Well done on University Challenge in beating the Eden
project.  I couldn't have bettered the captain's
performance, but if you'd manufactured a place for me
alongside him on your team you'd have reached the
finals.

Anyway...

Perhaps the most fascinating nugget to fall out on
opening "Mesozoic Birds" (presumably the add-on title
"Above the Heads of Dinosaurs" is a jibe at what they
see as the "Old Guard") is a mention by Zhou & Hou on
p165 that Confuciusornis does in fact NOT have
uncinate processes.

One can only imagine co-editor Luis Chiappe's reaction
to this, having co-authored the 1999 monograph on
Confuciusornis containing two photos of the rib hooks.
 Somewhere in the book the editors make a point of
stating that Zhou & Hou's material was not the same as
that used for the monograph, but this patch doesn't
quite heal the wound.  Although they might seem a tiny
skeletal detail, UPs are the most informative part of
any Cretaceous mani. because it is, as far as I can
tell, the ONLY reliable character; in the baffling
chaos of early avian phylogeny, beset by two separate
attractors, one evolving multiple lineages towards
enhanced flight ability, and the other converging them
towards flightlessness, if we are lucky enough to find
some reliable anchor it can help fix our views on
other features.  UPs provide the edge pieces bordering
our 1000-piece jigsaw.  (I won't be repeating why
today.)

Their absence from Conf. will be annoying to the
palaeontological establishment for so many reasons. 
Not only has Storrs Olson blasted away about their
absence in the past, but I too have been saying it for
years (it was edited out of my review of Paul 2002 -
THES 26.4.02 p26).  It's a mark of a good theory when
it throws doubt on accepted observations and that
doubt is then justified, but publicity is required for
the scientific process to benefit from this, and it
seems I can't leave this to you.

Chiappe, Norell, and all their confederates at AMNH;
Ji Shu'an & Ji Qiang; Paul; Milner and her associates
at NHM, and all the others who have stuck UPs on
Confuciusornis down the years despite my advice to the
contrary, have to face the fact that it doesn't matter
how many real examples you've breathed over, you can't
match someone with a few good photos and a working
thinking cap on.  The couple of supposed images of UPs
in the Conf. monograph, while not very convincing are
not quite as unbelievable as I at first thought. 
However Olson was right: it is the statistics of the
evidence that is absolutely undeniable.  If those two
scrappy examples are the best to be found from a taxon
orders of magnitude better represented than most
Cretaceous dino-birds, the chance the 'UP's were real
was absolutely infeasible.  Even if the billion to one
odds against were actually right, it would not be
scientifically responsible to accept them.
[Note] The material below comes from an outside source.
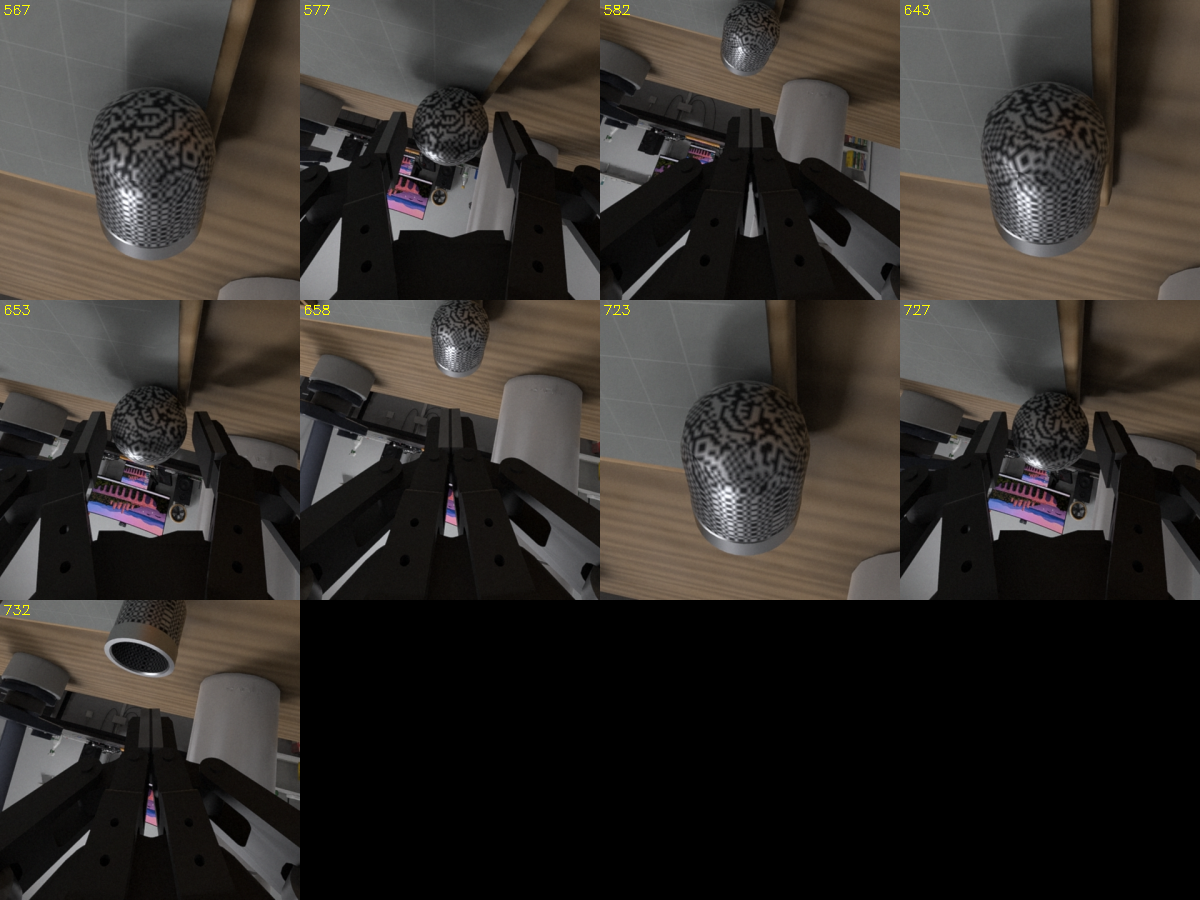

It's no
good saying "they're poorly preserved features, and
few ovis and droms preserve them", any realistic
statistical model will still send the message through
loud and clear, especially when near perfect
side-preserved examples like the one at the bottom of
page 86 in "DA" don't show them.

Mark my words, UPs of a certain form evolved only once
and were completely lost in no significant radiations
over some 150 million years.  If true, that's
incredibly useful, and it would be the greatest folly
to resist the idea just because you didn't think of
it.  The few "enants" left that still have them aren't
enants. Their invention by flying droms reflects the
truly bizarre requirements of their lifestyle; serious
thought needs to be given as to what extent
non-uncinated fliers could breathe and flap at
different frequencies.

Other parts of "Mesozoic Birds" are interesting too. 
For example seeing all the alvarezsaur pieces gathered
together showed me that the northern hemisphere types
are descended from flightless troodonts, but the S Am.
ones aren't, though they might or might not be
descended from flying ones via droms.  If the S Am.
ones are flightless droms as I suspect, both N & S
alvzs. are birds, but they're still poly- (at least
di-) phyletic.

I was interested to see George Olshevsky indexed the
book, and that neoflightlessness theories are given
some mention eg on p22, though that page and many many
others also ship unscientific drivel on an industrial
scale - for example when claiming the only evidence
comes from simplistic cladism, and that cladograms
test anything.  Your senior supplier of cladogram
programs has told you they will output garbage when
used on data with as much inherent parallelism as
found with dino-birds, in: 
Felsenstein, J. 1978. Cases in which parsimony or
compatibility methods will be positively misleading.
Systematic Zoology 27: 401-410 (Also reprinted as pp.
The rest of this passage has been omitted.